I traced the OldList implementation to https://gitlab.haskell.org/ghc/ghc/-/issues/9345. This take version was considered (search for initsT) but the current version was found to be better.

The same might not apply to lazy text though, so it is worth evaluating.

Thanks for finding that thread!

@treeowl might you remember why the queue implementation of inits was chosen in the end instead of the simpler one relying on take? It is mentioned briefly (as initsT) in the ghc issue https://gitlab.haskell.org/ghc/ghc/-/issues/9345 but then "initsQ2 really is better".

I also dug up the libraries thread https://mail.haskell.org/pipermail/libraries/2014-July/023328.html

@Lysxia , it was chosen because it was (surprisingly to me) faster. As I recall, someone who knows more than I do speculated that this had to do with the way GHC represents closures.

I was also quite surprised for a while but I found a simple explanation. I was wrongly assuming that Okasaki's banker's queue was somehow incurring unnecessary overhead. In fact, take does more work per element than the banker's queue's toList function: take has to do one comparison on Int# and one match on a cons cell for every element, whereas toList is a sequence of (++) and reverse (each one producing half of the output list), which only have to match on a cons cell at every step (no Int# comparison).

To confirm this, I managed to write an even faster inits by replacing the banker's queue with a mutable array, whose toList avoids the work of consuming a list.

Implementation and benchmarking https://gist.github.com/Lysxia/3b733d87da8ea056c4e4a27fc047e170

Benchmark results (initsA is the new implementation with arrays, initsQ = Data.List.inits, and initsT uses take):
Screenshot 2024-03-13 at 22-18-56 criterion report

Plain text output:

benchmarking initsA
time                 216.7 ms   (210.6 ms .. 221.5 ms)
                     1.000 R²   (0.999 R² .. 1.000 R²)
mean                 214.4 ms   (210.5 ms .. 216.7 ms)
std dev              4.450 ms   (1.862 ms .. 7.362 ms)
variance introduced by outliers: 14% (moderately inflated)

benchmarking initsQ
time                 249.9 ms   (243.1 ms .. 259.4 ms)
                     1.000 R²   (0.999 R² .. 1.000 R²)
mean                 246.9 ms   (245.5 ms .. 248.6 ms)
std dev              2.080 ms   (1.056 ms .. 3.051 ms)
variance introduced by outliers: 16% (moderately inflated)

benchmarking initsT
time                 259.8 ms   (252.5 ms .. 266.8 ms)
                     1.000 R²   (0.999 R² .. 1.000 R²)
mean                 262.6 ms   (260.7 ms .. 264.4 ms)
std dev              2.408 ms   (1.423 ms .. 3.065 ms)
variance introduced by outliers: 16% (moderately inflated)

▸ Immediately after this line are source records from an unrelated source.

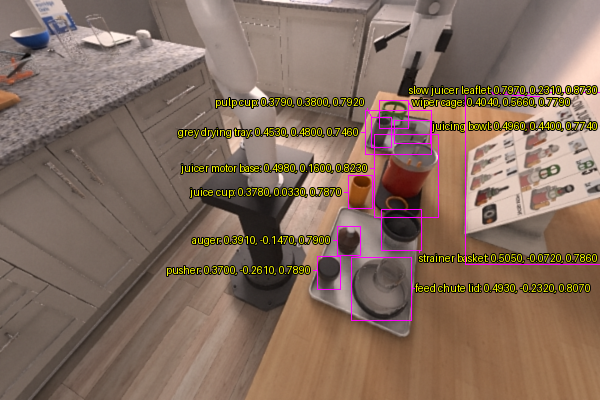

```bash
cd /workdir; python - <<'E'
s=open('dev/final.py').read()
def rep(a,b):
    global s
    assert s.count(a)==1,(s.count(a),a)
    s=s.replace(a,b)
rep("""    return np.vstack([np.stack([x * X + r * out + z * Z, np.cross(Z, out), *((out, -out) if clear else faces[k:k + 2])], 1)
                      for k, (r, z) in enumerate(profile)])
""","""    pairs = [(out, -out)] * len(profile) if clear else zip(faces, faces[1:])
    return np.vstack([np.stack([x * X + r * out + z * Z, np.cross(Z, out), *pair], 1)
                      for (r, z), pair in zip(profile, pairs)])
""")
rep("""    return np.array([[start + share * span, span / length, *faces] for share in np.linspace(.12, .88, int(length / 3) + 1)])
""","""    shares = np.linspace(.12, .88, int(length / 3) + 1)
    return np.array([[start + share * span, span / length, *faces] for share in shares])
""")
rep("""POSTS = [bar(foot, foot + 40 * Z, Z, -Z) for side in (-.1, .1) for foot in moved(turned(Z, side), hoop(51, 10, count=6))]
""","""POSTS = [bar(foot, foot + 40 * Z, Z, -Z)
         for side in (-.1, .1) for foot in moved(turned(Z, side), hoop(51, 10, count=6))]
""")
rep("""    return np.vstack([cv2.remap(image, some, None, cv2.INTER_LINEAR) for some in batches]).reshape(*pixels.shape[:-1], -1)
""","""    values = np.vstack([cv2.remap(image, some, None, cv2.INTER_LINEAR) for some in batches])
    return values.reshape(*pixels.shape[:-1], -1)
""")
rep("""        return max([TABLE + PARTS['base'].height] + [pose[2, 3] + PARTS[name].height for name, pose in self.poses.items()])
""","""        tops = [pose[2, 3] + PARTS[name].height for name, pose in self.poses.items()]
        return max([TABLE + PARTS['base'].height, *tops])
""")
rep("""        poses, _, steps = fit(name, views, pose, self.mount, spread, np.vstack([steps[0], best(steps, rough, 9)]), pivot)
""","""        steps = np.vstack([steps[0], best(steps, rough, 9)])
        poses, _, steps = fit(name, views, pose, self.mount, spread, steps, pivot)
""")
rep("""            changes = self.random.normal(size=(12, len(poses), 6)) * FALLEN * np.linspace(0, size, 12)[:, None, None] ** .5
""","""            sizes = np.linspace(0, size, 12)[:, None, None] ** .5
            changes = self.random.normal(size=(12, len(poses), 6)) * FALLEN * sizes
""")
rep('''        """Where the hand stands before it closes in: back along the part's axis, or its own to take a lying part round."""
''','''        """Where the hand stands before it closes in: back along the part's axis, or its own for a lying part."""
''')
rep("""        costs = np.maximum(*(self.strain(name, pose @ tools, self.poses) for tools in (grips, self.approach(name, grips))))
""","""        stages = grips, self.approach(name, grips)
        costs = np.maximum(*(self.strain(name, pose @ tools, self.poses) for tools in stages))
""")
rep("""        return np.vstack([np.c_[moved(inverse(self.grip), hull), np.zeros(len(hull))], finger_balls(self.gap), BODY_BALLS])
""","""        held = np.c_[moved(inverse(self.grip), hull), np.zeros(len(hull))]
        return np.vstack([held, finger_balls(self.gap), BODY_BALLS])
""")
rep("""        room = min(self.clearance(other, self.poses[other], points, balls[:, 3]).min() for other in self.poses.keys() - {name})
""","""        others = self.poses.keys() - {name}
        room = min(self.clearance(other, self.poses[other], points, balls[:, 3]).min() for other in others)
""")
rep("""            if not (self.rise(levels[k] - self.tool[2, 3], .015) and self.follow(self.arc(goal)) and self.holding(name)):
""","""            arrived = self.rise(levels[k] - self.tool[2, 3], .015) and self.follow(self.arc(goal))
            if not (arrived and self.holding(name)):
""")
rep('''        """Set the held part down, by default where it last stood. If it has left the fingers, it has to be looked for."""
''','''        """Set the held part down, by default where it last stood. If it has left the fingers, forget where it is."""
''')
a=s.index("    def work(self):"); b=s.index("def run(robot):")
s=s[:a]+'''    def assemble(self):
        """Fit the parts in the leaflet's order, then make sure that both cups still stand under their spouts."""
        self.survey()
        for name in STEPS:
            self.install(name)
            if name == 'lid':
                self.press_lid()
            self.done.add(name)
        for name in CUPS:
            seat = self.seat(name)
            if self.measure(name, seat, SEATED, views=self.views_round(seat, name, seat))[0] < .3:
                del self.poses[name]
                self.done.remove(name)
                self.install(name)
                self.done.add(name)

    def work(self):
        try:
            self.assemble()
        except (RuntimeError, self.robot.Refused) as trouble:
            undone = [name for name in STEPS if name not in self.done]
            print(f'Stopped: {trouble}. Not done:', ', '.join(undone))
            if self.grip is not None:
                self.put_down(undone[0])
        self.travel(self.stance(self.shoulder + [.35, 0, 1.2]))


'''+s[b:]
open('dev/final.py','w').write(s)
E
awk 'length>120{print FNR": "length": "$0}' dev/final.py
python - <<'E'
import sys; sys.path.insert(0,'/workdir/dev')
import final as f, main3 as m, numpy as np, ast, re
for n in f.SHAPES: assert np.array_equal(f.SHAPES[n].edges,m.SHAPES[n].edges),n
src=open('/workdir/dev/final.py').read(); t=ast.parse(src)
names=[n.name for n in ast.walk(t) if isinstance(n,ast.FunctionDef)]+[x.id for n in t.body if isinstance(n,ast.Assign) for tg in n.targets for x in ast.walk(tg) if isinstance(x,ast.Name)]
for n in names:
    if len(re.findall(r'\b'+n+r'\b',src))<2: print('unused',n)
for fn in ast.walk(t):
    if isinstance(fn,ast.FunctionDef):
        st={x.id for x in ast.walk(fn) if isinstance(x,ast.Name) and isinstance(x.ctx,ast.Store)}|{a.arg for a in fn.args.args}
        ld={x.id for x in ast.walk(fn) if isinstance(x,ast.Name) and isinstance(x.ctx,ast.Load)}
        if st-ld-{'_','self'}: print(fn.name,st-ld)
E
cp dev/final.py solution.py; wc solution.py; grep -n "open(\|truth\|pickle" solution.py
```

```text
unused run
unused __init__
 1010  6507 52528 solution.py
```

initsA isn't lazy like the others, so it's hard to make a meaningful comparison.

It is lazy like the others. It uses unsafe primitives but it is entirely invisible for a user of inits, however they choose to force it.

My apologies. I missed one of the unsafePerformIO invocations.

Ah, right... $O(n)$ total cost is possible in spite of my $\Omega(n \log{numChunks})$ lower bound proof above, by cheating a little and returning slices of not-yet-fully-initialized buffers.